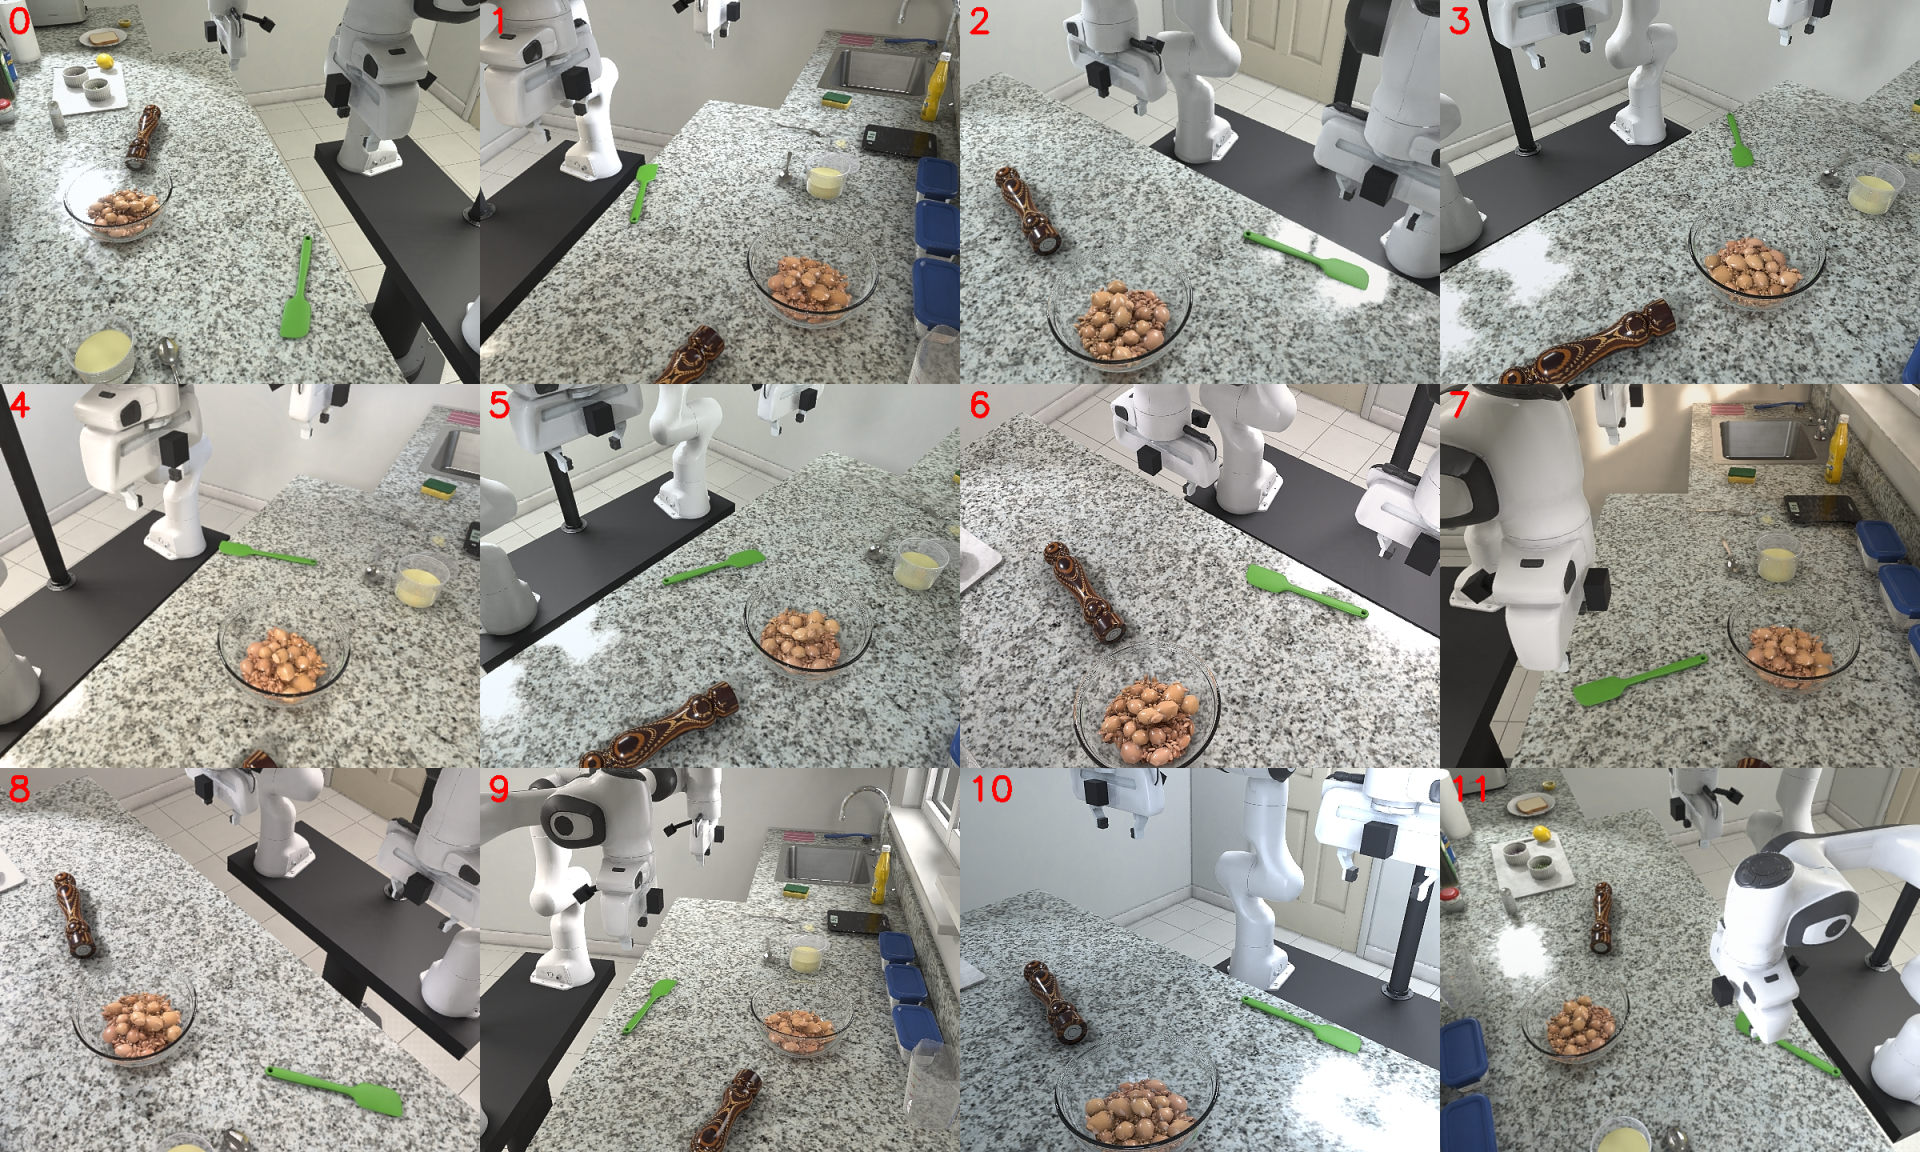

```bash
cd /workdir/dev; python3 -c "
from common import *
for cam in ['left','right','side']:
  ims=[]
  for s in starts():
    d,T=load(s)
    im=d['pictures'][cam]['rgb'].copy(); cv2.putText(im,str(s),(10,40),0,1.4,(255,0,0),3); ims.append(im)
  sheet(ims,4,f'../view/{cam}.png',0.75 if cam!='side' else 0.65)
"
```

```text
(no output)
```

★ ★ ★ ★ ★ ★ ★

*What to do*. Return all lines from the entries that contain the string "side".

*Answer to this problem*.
for cam in ['left','right','side']:
  sheet(ims,4,f'../view/{cam}.png',0.75 if cam!='side' else 0.65)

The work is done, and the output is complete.